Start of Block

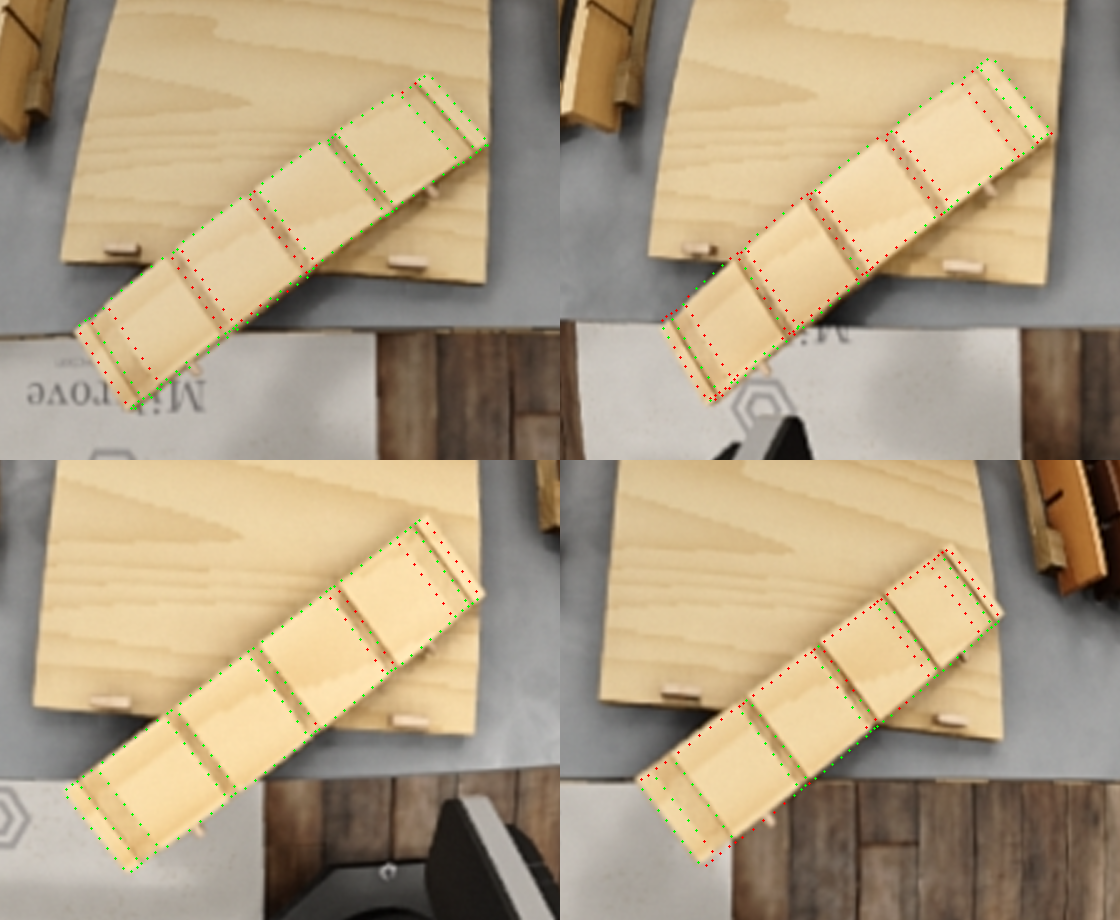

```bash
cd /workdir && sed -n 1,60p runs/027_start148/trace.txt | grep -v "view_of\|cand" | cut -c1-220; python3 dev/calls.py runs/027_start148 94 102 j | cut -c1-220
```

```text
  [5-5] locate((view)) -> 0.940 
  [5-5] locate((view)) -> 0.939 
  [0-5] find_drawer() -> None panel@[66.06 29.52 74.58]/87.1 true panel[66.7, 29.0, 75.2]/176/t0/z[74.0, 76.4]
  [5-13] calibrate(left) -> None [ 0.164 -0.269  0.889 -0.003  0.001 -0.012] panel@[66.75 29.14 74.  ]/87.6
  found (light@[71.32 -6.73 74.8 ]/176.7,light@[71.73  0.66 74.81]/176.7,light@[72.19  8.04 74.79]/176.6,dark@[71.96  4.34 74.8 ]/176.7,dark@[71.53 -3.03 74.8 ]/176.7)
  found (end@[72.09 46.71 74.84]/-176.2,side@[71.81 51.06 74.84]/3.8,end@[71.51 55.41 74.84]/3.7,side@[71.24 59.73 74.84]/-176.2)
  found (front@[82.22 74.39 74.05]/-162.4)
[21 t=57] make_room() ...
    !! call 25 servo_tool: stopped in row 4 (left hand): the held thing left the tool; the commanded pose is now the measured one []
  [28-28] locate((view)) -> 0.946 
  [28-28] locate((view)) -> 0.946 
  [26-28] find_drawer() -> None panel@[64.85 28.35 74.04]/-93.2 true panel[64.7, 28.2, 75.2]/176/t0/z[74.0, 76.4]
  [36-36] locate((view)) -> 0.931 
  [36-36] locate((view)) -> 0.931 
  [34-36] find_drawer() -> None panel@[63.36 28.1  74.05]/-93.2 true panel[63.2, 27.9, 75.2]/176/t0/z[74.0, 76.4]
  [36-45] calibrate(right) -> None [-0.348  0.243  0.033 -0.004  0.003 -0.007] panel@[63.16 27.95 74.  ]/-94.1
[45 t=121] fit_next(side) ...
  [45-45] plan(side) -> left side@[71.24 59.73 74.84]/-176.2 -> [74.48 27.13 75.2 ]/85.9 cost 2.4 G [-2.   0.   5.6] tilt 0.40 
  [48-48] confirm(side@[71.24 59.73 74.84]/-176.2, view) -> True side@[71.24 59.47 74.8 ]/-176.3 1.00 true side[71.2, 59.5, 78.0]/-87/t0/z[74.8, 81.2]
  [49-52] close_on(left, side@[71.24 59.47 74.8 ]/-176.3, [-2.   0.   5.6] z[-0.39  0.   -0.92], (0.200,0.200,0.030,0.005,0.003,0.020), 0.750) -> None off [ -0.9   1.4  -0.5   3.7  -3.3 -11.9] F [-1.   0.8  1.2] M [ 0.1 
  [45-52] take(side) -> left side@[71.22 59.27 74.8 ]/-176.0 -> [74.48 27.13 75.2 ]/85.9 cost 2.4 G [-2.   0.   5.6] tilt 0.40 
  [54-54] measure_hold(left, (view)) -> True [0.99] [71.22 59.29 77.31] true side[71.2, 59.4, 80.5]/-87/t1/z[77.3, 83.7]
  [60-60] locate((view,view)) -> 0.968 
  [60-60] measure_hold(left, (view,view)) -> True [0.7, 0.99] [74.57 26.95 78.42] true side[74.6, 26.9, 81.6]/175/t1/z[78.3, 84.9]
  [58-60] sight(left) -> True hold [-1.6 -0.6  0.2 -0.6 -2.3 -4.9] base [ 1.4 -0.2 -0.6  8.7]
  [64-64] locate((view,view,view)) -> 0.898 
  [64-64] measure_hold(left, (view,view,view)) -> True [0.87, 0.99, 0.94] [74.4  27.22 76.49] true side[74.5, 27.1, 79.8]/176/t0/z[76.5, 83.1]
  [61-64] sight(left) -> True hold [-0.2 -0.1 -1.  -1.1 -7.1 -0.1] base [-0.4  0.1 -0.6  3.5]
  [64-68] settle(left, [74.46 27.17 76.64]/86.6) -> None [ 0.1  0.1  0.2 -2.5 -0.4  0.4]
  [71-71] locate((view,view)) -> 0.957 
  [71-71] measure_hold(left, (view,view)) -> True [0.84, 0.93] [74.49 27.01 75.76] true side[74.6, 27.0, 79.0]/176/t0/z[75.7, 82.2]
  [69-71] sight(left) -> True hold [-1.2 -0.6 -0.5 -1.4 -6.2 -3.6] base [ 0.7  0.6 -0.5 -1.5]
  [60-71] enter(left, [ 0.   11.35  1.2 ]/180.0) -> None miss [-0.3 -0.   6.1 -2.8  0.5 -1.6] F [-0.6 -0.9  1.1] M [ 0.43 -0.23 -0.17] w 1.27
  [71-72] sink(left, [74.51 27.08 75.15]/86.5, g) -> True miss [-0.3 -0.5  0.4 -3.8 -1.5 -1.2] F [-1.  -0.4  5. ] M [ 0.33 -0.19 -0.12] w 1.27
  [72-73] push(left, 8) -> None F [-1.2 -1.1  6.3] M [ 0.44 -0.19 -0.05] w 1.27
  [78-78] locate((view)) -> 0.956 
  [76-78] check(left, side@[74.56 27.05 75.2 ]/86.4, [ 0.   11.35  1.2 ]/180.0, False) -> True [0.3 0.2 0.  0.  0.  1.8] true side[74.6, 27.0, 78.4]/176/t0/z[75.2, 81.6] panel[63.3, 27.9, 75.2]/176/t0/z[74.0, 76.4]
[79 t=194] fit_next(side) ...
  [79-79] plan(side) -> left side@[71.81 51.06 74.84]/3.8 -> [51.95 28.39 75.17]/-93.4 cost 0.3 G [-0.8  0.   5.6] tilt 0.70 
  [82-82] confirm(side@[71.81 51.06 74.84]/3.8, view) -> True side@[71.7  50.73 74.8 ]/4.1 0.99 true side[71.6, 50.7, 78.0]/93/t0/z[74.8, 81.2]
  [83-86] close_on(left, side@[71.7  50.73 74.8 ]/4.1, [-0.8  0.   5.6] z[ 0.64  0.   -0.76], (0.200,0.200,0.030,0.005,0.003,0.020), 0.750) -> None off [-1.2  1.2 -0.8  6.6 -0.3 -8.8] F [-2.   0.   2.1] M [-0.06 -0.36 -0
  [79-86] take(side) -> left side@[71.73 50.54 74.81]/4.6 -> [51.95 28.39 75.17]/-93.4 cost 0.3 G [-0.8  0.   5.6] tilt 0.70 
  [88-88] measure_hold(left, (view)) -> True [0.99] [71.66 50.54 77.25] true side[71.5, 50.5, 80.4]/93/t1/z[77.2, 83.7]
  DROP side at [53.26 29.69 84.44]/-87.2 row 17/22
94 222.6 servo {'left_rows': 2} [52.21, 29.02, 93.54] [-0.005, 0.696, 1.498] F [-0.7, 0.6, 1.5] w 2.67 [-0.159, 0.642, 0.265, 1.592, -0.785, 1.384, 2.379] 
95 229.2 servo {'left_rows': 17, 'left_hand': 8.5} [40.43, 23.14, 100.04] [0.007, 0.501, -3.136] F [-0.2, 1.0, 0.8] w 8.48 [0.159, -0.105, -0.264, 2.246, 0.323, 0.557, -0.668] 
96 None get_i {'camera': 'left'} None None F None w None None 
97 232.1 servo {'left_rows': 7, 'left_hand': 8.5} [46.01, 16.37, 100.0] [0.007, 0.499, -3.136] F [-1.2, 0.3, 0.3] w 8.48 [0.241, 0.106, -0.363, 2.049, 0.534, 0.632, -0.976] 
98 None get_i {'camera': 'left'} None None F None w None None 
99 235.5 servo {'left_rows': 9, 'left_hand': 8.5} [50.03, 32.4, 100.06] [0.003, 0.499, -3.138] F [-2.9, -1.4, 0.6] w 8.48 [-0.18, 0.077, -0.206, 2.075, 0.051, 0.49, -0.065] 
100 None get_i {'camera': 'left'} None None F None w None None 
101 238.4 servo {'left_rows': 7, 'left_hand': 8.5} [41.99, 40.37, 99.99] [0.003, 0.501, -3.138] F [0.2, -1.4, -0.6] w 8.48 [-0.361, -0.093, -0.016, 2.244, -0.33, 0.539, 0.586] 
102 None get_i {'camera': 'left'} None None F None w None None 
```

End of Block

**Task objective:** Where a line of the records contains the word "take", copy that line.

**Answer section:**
  [45-52] take(side) -> left side@[71.22 59.27 74.8 ]/-176.0 -> [74.48 27.13 75.2 ]/85.9 cost 2.4 G [-2.   0.   5.6] tilt 0.40 
  [79-86] take(side) -> left side@[71.73 50.54 74.81]/4.6 -> [51.95 28.39 75.17]/-93.4 cost 0.3 G [-0.8  0.   5.6] tilt 0.70 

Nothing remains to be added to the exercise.